En 2014, après plusieurs mois de bras de fer, l’État du Niger obtenait d’Areva, à l’occasion du renouvellement de sa concession, qu’elle se conforme enfin au code minier de 2006. Mais les contreparties obtenues par la firme française laissaient sceptiques les ONG Oxfam en France et le ROTAB au Niger (cf. Billets n°236, juin 2014). Un rapport publié le 13 avril par les ONG ONE, Oxfam et Sherpa (« La transparence à l’état brut ») vient confirmer leurs inquiétudes.
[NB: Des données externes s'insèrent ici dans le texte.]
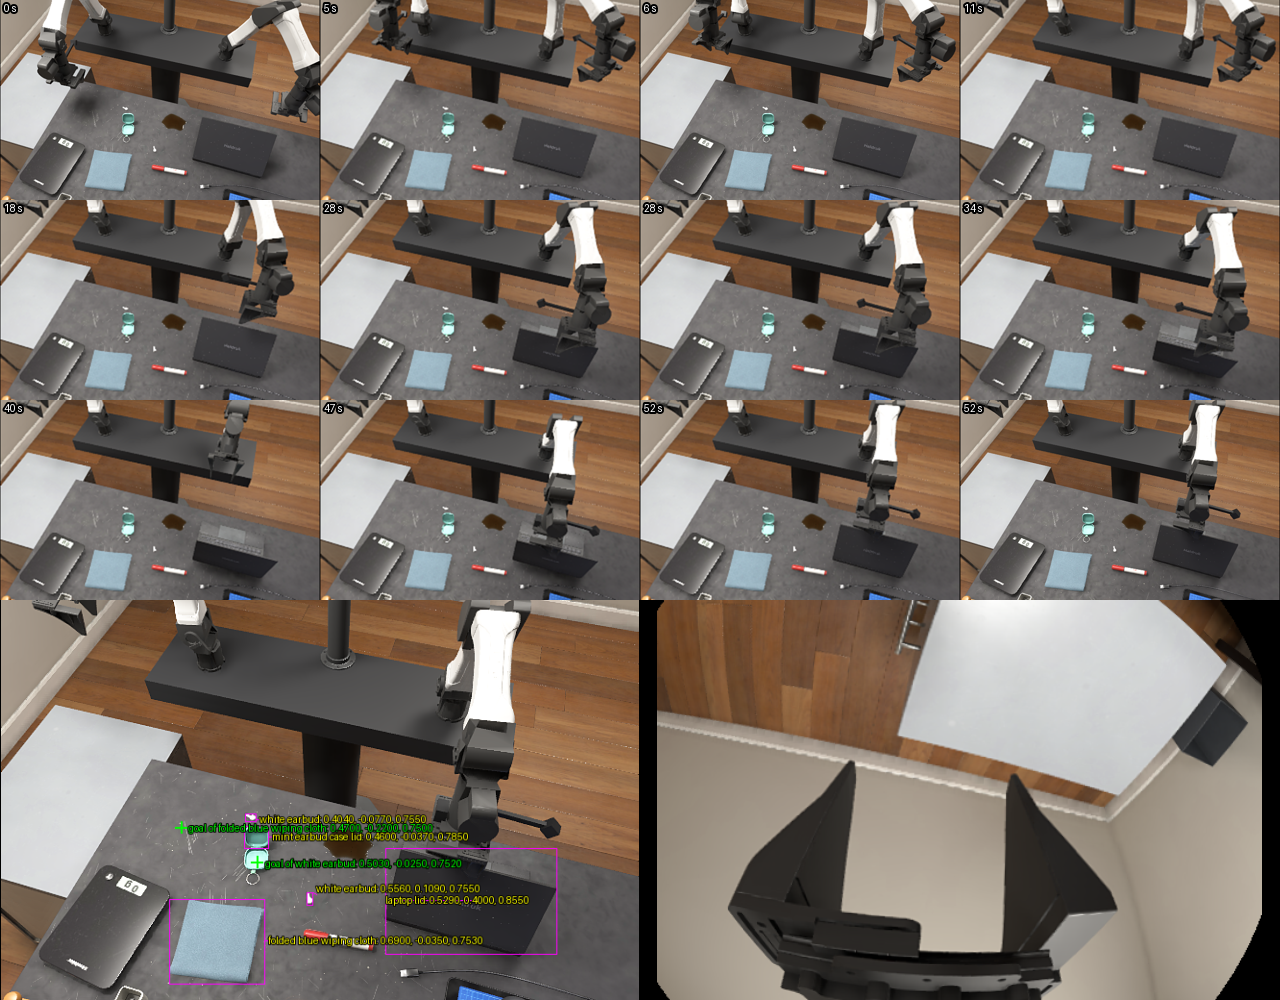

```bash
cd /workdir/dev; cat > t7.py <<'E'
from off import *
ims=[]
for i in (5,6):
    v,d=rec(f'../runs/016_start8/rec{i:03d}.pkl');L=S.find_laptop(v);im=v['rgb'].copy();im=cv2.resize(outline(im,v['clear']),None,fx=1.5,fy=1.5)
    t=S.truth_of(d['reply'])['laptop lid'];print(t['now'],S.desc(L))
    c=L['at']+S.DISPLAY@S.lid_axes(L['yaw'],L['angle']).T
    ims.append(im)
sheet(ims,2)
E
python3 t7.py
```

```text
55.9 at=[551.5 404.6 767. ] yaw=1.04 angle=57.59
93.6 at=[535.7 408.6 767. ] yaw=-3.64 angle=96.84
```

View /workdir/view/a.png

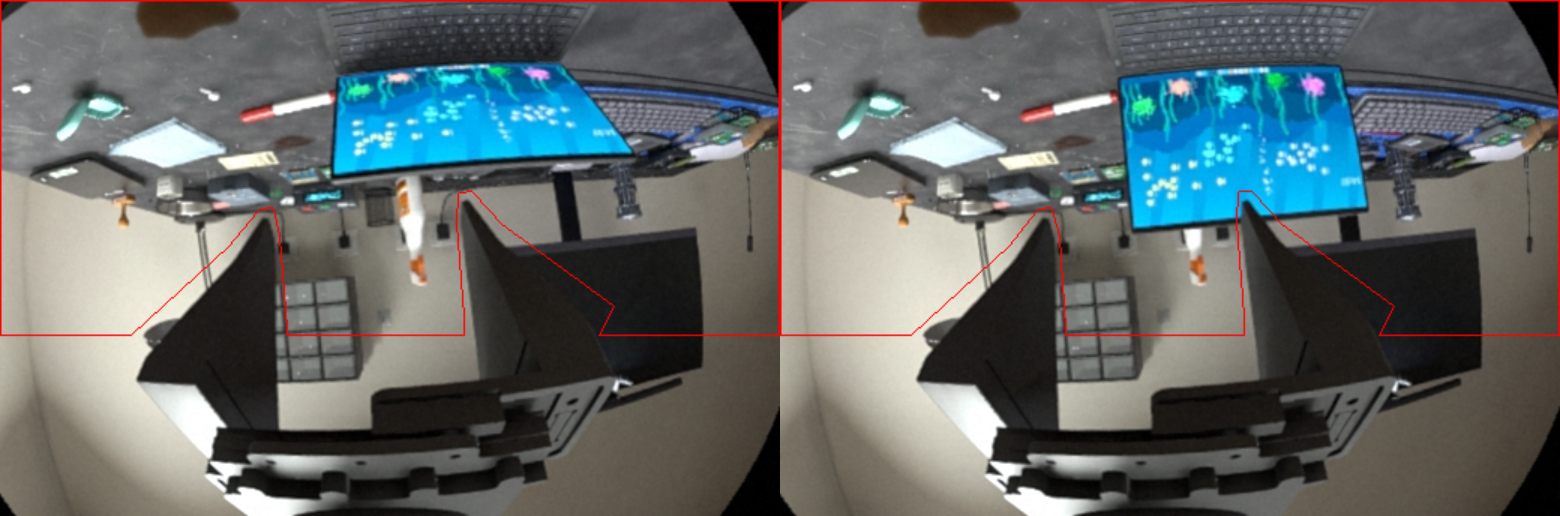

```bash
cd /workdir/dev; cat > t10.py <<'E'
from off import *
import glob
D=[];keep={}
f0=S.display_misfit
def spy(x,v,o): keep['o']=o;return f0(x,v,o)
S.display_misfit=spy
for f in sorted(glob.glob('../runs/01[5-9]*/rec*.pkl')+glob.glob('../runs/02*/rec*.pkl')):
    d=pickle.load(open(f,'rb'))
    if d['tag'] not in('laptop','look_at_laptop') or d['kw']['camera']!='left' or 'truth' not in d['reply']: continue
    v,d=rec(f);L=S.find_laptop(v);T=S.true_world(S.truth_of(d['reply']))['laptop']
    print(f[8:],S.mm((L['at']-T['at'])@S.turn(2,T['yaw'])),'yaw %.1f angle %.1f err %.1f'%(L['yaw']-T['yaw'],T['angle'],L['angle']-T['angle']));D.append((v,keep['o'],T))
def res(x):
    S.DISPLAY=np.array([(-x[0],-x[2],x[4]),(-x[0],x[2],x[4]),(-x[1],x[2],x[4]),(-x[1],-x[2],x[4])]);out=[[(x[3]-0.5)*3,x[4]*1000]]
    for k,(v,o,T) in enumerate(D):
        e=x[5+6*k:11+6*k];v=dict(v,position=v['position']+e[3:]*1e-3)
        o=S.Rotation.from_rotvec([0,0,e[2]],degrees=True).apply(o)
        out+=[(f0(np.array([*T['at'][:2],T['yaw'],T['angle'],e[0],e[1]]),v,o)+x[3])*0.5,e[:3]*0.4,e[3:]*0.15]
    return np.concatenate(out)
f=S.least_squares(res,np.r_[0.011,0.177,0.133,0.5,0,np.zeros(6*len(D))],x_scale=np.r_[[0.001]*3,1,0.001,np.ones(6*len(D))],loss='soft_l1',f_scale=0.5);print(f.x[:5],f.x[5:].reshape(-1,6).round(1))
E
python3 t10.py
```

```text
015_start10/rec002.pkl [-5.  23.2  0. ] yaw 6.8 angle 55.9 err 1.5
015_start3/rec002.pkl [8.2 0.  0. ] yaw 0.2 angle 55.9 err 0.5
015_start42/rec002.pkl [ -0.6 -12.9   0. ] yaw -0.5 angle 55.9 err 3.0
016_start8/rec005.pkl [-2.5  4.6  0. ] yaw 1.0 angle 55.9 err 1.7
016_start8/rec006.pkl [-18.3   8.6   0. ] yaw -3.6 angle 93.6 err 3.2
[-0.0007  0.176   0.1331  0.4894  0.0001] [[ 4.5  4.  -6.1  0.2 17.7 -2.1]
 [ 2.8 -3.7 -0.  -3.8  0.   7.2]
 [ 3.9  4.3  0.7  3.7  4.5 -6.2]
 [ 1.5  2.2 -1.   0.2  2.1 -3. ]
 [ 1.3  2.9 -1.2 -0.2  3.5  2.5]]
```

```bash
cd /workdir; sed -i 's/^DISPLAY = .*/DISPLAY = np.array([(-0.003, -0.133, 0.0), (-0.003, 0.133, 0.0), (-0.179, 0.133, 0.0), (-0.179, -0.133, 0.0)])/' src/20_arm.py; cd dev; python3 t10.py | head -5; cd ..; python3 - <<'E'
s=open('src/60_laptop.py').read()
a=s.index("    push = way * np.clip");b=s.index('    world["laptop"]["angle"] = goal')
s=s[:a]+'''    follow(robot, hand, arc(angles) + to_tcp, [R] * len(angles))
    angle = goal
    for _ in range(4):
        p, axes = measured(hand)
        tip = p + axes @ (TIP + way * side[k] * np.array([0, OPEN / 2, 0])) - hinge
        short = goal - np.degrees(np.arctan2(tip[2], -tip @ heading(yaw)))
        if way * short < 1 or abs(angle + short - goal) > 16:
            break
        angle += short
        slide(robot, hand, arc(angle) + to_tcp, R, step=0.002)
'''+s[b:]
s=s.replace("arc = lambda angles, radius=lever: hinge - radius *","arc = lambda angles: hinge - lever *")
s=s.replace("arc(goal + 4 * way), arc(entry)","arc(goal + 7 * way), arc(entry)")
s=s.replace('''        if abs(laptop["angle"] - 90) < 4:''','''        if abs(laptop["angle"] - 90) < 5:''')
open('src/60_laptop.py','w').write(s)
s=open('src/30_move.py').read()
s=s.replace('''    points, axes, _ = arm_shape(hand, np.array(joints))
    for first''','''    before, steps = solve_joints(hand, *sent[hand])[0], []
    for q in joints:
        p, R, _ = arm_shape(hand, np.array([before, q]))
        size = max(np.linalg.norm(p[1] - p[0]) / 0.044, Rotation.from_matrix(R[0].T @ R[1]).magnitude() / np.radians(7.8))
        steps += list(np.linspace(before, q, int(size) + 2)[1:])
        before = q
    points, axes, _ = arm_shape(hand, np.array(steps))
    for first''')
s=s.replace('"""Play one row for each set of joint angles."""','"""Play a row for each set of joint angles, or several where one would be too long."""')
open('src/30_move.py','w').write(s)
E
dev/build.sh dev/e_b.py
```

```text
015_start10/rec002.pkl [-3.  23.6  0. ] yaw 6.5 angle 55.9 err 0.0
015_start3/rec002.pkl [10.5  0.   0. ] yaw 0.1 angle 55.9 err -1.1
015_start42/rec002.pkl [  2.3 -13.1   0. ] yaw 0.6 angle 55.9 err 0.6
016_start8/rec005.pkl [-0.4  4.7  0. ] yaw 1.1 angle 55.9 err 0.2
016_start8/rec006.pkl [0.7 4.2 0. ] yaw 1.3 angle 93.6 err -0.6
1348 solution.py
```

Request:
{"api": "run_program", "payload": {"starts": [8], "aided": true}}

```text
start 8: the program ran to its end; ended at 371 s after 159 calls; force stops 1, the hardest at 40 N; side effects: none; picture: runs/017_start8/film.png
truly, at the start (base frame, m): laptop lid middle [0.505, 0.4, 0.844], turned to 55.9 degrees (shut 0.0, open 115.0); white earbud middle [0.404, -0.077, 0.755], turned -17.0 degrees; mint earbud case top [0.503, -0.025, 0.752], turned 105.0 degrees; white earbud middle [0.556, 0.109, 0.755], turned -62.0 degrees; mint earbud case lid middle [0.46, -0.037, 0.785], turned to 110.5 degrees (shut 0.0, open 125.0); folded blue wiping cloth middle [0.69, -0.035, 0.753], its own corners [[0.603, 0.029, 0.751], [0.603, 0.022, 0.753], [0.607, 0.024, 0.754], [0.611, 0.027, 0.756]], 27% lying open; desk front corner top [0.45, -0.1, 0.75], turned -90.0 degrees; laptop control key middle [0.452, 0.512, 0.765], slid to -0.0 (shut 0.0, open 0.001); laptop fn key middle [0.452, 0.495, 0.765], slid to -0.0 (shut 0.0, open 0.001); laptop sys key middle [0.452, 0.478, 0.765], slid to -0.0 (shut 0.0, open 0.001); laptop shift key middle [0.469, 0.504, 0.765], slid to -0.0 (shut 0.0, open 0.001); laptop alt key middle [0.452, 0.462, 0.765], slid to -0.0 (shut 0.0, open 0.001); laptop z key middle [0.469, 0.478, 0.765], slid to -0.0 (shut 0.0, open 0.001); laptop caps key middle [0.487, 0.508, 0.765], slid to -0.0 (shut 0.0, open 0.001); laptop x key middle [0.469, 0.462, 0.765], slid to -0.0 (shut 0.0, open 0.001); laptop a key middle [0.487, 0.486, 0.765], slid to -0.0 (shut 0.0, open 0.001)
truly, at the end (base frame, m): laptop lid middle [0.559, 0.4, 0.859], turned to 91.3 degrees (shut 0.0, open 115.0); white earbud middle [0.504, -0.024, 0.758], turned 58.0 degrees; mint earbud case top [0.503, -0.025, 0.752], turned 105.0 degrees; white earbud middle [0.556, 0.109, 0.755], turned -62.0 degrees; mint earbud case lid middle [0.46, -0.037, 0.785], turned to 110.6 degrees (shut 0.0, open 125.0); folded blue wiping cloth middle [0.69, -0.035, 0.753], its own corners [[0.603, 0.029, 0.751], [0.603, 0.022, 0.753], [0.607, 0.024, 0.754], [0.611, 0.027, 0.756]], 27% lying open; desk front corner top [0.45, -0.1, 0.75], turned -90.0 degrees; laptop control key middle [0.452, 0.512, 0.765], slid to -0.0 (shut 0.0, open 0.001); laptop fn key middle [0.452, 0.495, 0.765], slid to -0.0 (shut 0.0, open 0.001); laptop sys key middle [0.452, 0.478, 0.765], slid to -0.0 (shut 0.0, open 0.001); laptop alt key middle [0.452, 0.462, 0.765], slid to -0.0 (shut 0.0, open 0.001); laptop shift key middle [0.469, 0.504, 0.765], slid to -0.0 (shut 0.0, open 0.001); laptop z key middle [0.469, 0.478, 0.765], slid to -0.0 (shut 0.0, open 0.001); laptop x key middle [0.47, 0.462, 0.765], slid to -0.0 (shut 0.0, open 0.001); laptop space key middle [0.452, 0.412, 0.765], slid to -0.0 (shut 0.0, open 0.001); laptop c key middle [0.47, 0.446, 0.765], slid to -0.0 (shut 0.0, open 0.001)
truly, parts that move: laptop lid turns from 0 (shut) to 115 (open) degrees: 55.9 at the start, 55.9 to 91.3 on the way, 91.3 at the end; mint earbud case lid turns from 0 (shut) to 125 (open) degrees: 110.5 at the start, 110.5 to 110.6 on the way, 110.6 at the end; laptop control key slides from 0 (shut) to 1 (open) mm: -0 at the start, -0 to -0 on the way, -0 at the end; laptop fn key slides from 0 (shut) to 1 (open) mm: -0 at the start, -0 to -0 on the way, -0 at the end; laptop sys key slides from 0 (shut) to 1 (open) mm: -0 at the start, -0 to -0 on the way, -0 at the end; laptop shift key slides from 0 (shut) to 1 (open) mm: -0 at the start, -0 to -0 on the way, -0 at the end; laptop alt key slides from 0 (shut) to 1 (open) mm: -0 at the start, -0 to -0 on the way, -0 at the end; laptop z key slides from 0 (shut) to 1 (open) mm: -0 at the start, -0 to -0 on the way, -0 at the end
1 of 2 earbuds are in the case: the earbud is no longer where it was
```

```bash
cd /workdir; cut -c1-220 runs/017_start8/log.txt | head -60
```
Une directive européenne obligeant désormais certaines entreprises à déclarer ce qu’elles versent aux Etats, le rapport se penche sur les cas d’Areva, EDF, Engie, Eramet, Maurel & Prom et Total. Premier constat, la transposition française de la directive européenne sur la transparence des industries extractives reste très imparfaite et n’interdit pas un certain flou, voire une certaine opacité.

Passe-passe fiscal

En dépit de cela, les ONG ont pu constater qu’Areva paie finalement moins au Niger après la renégociation de sa convention minière qu’avant, grâce à plusieurs tours de passe-passe. Areva avait obtenu l’alignement du prix d’enlèvement de l’uranium (c’est-à-dire le prix qu’Areva paye à sa filiale nigérienne, donc à elle-même) sur plusieurs prix du marché, dont les prix à court terme, historiquement plus bas que les autres. Or, les pratiques commerciales d’Areva relèvent en réalité du long terme. Areva déclare également une hausse des coûts de production très importante, qui pourrait dissimuler des transferts de bénéfices vers d’autres filiales (logistique, marketing, transport…). Au final, la rentabilité des sociétés minières nigériennes détenues par Areva a ainsi fortement baissé, entraînant à la fois une baisse des montants sur lesquels s’applique la redevance minière mais aussi une baisse du taux de cette redevance : Areva peut continuer à payer 5,5 % des bénéfices de sa filiale, c’est-à-dire le taux le plus bas, comme avant la renégociation de 2014…
Les revenus que l’État du Niger tire de l’uranium ont ainsi chuté de 15 millions d’euros entre 2014 et 2015. A l’inverse, si l’uranium était payé à un prix conforme aux pratiques des autres producteurs, ce sont 30 millions d’euros supplémentaires qui auraient pu alimenter le budget nigérien. Le Niger qui produit 30 % de l’uranium d’Areva ne touche ainsi que 7 % des versements, tandis que le Kazakhstan qui en produit 26 % concentre les trois quarts des paiements d’Areva aux pays producteurs. Cherchez l’erreur !
Raphaël Granvaud

Transparent mais pas limpide

Deux directives européennes (comptable et transparence) de 2013, transposées en droit français fin 2014, obligent les entreprises pétrolières, gazières et minières enregistrées et/ou cotées dans l’UE à publier chaque année les paiements effectués au profit des États dans lesquels elles ont des activités extractives (impôts, redevances, etc.). En 2016, six entreprises françaises ont donc publié pour la première fois ces données, qu’ont analysées One, Oxfam France et Sherpa, en collaboration avec le Basic : Areva, EDF, Engie, Eramet, Maurel & Prom et Total.
Dans leur communiqué du 13 avril, les associations épinglent Areva, mais aussi Total, pour laquelle elles s’étonnent d’un «  écart de plus de 100 millions de dollars entre les revenus déclarés par l’Angola en 2015 et les revenus déclarés par les entreprises, qui opèrent avec Total le plus gros champ pétrolier du pays. [Les ONG] ont passé au crible les chiffres des déclarations et ont essayé de reconstruire le parcours du pétrole extrait par Total en Angola, de sa vente et des revenus générés… Sauf erreur de publication de l’une des parties, deux hypothèses sont possibles : la compagnie pétrolière angolaise aurait pu détourner une partie de ses revenus ou Total aurait appliqué un prix de vente du pétrole inférieur pour ses filiales, parvenant ainsi à réduire sa facture fiscale de 93 millions de dollars en 2015. Un manque à gagner considérable, dans un des pays les plus pauvre au monde ».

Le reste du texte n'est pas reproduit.